Sincerity, Pluralism, and Honesty — A critique of the convergence conception of public justification


Political liberals, such as Rawls (2005) and Quong (2011), claim that the ideal of public reason implies the sincerity requirement, that is, when citizens justify their political decisions, they should sincerely offer public reasons shared among citizens, or else civic disrespect and manipulation would occur. Recently this requirement is challenged by Gaus (2011), Vallier (2014), Billingham (2015) and Carey (2017), who endorse a convergence conception of public justification and argue that citizens should be permitted to offer non-shared reasons, i.e. religious reasons. These philosophers suggest two arguments, namely the pluralism argument and the honesty argument, to show that the convergence conception does not necessarily involve manipulation and civic disrespect. The former argues that, given the pluralism of evaluative standards, one can still believe that other citizens, who make political decisions due to non-shared reason, are sincere. The latter argues that sincerity is unnecessary. Manipulation and civic disrespect can be avoided when citizens honestly confess their reasons, either shared or non-shared. My paper defends the sincerity requirement and argues that these two arguments fail. I first argue that, while each citizen has an equal share of coercive power, the convergence conception wrongly assumes that this share is the private property of each citizen.
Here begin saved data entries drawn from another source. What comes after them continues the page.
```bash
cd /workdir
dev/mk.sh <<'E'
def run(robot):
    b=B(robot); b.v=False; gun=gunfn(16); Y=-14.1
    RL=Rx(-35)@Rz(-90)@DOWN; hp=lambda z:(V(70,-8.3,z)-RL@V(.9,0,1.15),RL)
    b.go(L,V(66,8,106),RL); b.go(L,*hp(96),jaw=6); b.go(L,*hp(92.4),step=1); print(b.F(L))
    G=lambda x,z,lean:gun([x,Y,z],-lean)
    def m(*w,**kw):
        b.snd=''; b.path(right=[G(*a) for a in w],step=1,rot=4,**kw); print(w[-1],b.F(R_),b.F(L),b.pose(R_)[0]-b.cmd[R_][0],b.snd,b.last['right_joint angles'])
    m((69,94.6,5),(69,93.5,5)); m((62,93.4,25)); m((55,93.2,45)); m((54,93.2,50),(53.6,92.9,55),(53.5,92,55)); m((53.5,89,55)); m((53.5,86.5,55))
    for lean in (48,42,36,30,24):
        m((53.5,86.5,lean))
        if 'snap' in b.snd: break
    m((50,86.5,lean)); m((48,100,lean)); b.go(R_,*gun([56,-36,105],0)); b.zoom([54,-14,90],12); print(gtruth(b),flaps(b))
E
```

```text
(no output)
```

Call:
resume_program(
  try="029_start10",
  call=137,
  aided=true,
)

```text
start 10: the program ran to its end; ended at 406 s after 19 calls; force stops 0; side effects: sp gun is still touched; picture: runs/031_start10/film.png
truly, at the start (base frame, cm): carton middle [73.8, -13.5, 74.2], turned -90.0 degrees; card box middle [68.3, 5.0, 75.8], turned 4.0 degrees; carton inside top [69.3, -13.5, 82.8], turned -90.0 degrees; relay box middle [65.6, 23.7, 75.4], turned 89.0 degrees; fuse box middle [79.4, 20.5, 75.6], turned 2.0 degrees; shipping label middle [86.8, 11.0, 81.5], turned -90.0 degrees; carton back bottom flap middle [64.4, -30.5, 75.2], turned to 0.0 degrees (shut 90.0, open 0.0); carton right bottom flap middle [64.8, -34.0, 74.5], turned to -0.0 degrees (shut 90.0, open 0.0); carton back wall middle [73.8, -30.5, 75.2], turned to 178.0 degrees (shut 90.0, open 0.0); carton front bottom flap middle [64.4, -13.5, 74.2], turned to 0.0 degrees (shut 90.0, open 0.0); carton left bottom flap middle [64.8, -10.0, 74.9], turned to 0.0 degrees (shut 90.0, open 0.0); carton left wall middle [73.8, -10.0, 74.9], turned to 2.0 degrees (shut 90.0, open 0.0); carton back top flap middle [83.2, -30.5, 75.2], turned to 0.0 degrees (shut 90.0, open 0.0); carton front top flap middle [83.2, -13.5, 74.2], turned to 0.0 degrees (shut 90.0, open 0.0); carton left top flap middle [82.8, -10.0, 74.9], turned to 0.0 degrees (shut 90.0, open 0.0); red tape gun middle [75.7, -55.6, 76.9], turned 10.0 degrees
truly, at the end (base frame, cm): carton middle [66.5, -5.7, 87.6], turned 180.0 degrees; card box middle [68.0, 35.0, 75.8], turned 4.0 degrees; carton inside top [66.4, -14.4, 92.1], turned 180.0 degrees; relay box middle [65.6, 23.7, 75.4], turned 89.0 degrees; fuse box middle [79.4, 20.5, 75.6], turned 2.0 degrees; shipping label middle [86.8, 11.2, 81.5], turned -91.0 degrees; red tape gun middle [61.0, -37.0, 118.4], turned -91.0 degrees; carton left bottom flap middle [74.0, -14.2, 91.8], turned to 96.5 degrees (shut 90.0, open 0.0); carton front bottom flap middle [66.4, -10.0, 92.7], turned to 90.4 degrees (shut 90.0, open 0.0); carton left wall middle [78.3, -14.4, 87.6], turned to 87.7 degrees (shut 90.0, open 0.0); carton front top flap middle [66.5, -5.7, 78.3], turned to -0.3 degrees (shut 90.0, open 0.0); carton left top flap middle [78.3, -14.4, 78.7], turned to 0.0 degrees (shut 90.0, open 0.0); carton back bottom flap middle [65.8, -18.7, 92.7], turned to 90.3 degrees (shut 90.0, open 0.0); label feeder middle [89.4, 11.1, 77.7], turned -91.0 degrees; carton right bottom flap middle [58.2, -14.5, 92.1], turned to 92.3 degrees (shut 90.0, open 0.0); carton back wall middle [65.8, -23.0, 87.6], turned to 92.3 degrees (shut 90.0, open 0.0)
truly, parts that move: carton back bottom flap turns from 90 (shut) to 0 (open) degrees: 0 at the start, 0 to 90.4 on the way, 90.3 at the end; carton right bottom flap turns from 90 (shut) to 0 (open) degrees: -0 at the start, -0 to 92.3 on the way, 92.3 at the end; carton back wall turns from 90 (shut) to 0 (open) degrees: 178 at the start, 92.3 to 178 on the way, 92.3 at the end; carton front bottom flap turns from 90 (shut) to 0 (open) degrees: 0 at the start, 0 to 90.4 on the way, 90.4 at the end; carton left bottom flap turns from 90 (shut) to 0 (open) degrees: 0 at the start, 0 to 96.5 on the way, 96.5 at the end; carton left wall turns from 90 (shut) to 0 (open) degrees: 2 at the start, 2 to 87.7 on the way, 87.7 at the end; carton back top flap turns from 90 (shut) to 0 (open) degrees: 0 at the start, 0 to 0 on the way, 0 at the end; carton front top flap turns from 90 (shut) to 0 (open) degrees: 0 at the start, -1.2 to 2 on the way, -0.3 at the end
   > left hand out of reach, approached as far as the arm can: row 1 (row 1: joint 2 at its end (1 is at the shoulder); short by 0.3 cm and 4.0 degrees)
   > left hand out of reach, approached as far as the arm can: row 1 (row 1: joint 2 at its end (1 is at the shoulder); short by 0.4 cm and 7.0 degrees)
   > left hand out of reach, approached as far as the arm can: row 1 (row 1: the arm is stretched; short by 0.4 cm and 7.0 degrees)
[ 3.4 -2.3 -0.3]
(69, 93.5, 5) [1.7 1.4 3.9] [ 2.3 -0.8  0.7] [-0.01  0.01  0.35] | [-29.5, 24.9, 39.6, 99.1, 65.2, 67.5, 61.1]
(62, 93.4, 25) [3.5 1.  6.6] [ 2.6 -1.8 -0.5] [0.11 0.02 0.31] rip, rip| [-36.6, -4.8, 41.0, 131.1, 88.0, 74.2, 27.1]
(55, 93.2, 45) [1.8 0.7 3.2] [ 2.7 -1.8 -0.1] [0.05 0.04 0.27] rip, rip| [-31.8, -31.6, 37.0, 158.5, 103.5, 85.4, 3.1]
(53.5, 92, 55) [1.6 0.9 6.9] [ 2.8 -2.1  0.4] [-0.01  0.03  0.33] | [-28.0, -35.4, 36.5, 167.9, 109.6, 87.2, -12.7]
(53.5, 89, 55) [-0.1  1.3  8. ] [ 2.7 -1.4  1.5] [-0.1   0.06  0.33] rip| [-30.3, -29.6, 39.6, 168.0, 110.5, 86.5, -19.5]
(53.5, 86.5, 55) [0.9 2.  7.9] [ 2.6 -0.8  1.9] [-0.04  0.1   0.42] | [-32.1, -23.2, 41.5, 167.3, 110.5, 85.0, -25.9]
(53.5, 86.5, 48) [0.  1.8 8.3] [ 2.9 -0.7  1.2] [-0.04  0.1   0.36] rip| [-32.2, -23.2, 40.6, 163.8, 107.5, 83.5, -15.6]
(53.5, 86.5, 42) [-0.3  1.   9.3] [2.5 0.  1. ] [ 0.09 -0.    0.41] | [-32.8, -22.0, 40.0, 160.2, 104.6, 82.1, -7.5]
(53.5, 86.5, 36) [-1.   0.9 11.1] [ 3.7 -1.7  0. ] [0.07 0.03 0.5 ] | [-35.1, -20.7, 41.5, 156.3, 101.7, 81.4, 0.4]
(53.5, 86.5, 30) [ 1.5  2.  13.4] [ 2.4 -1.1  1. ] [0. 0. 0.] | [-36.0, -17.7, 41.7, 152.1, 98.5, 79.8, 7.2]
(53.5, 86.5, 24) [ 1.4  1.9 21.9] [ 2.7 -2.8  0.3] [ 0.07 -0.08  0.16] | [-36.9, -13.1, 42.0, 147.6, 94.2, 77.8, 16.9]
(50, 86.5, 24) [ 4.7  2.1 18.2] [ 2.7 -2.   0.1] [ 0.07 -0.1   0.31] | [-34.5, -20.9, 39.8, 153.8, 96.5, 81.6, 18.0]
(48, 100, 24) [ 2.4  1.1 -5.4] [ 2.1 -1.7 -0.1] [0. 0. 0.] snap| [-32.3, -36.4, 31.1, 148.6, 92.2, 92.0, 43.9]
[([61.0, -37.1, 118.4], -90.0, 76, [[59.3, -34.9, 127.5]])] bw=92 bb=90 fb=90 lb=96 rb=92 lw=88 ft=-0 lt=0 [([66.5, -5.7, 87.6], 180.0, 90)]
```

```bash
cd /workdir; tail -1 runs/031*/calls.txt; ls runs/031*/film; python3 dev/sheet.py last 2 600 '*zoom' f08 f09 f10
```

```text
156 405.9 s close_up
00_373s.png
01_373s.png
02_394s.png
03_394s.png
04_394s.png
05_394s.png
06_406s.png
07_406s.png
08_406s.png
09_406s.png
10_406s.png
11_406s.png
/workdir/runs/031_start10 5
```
This share should rather be understood as a part of common property collectively owned by citizens, who have a duty to offer shared reason when political questions are at stake. Secondly, I argue that the honesty argument overlooks citizens who offer non-shared reasons that they themselves do not believe, for the sake of encouraging others to accept certain laws. These citizens may uphold a belief in epistemological hierarchy, that is, they are epistemologically superior and others would make a worse choice without him. Despite honesty, these citizens are still disrespectful of others.